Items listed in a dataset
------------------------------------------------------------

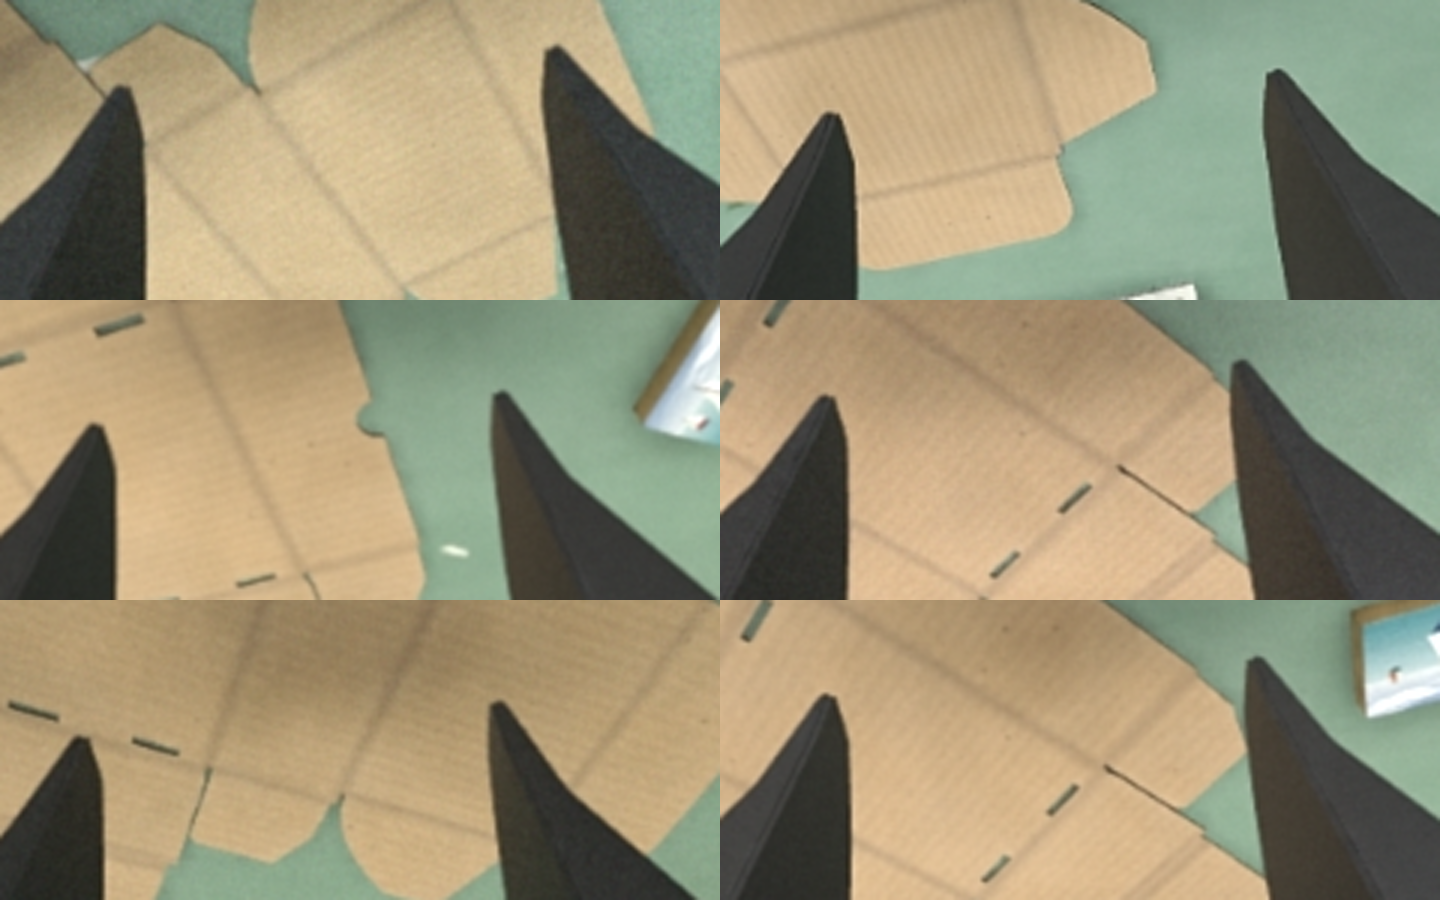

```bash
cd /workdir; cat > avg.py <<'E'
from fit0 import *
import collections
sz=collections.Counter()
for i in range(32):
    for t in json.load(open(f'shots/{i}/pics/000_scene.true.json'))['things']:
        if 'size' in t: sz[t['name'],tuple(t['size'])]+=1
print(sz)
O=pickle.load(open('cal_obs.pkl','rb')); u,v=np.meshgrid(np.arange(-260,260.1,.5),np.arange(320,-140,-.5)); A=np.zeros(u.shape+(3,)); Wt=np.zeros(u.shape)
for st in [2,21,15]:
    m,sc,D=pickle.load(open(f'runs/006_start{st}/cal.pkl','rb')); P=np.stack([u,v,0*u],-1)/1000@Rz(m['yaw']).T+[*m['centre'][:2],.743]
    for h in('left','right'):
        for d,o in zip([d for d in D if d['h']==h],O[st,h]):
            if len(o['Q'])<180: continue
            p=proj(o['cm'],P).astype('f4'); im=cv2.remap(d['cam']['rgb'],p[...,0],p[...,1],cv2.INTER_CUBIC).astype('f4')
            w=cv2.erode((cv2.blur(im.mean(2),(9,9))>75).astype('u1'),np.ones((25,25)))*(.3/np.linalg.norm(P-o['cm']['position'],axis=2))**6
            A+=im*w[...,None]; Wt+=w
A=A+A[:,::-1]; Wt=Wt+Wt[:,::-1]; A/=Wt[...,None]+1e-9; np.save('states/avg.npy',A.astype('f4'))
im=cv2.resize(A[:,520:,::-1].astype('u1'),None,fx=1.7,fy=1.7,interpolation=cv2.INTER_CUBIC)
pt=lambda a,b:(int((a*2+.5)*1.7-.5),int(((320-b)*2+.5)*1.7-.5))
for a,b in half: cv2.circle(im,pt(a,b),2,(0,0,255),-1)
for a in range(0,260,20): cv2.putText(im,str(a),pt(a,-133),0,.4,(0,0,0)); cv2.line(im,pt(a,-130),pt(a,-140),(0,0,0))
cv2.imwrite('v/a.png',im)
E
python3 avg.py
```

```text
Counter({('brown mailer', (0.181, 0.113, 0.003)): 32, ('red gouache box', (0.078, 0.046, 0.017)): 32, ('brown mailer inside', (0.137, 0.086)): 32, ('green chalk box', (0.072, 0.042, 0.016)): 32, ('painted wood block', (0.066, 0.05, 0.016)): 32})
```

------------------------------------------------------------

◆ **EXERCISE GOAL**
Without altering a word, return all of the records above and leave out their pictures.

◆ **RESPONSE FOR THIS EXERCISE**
```bash
cd /workdir; cat > avg.py <<'E'
from fit0 import *
import collections
sz=collections.Counter()
for i in range(32):
    for t in json.load(open(f'shots/{i}/pics/000_scene.true.json'))['things']:
        if 'size' in t: sz[t['name'],tuple(t['size'])]+=1
print(sz)
O=pickle.load(open('cal_obs.pkl','rb')); u,v=np.meshgrid(np.arange(-260,260.1,.5),np.arange(320,-140,-.5)); A=np.zeros(u.shape+(3,)); Wt=np.zeros(u.shape)
for st in [2,21,15]:
    m,sc,D=pickle.load(open(f'runs/006_start{st}/cal.pkl','rb')); P=np.stack([u,v,0*u],-1)/1000@Rz(m['yaw']).T+[*m['centre'][:2],.743]
    for h in('left','right'):
        for d,o in zip([d for d in D if d['h']==h],O[st,h]):
            if len(o['Q'])<180: continue
            p=proj(o['cm'],P).astype('f4'); im=cv2.remap(d['cam']['rgb'],p[...,0],p[...,1],cv2.INTER_CUBIC).astype('f4')
            w=cv2.erode((cv2.blur(im.mean(2),(9,9))>75).astype('u1'),np.ones((25,25)))*(.3/np.linalg.norm(P-o['cm']['position'],axis=2))**6
            A+=im*w[...,None]; Wt+=w
A=A+A[:,::-1]; Wt=Wt+Wt[:,::-1]; A/=Wt[...,None]+1e-9; np.save('states/avg.npy',A.astype('f4'))
im=cv2.resize(A[:,520:,::-1].astype('u1'),None,fx=1.7,fy=1.7,interpolation=cv2.INTER_CUBIC)
pt=lambda a,b:(int((a*2+.5)*1.7-.5),int(((320-b)*2+.5)*1.7-.5))
for a,b in half: cv2.circle(im,pt(a,b),2,(0,0,255),-1)
for a in range(0,260,20): cv2.putText(im,str(a),pt(a,-133),0,.4,(0,0,0)); cv2.line(im,pt(a,-130),pt(a,-140),(0,0,0))
cv2.imwrite('v/a.png',im)
E
python3 avg.py
```

```text
Counter({('brown mailer', (0.181, 0.113, 0.003)): 32, ('red gouache box', (0.078, 0.046, 0.017)): 32, ('brown mailer inside', (0.137, 0.086)): 32, ('green chalk box', (0.072, 0.042, 0.016)): 32, ('painted wood block', (0.066, 0.05, 0.016)): 32})
```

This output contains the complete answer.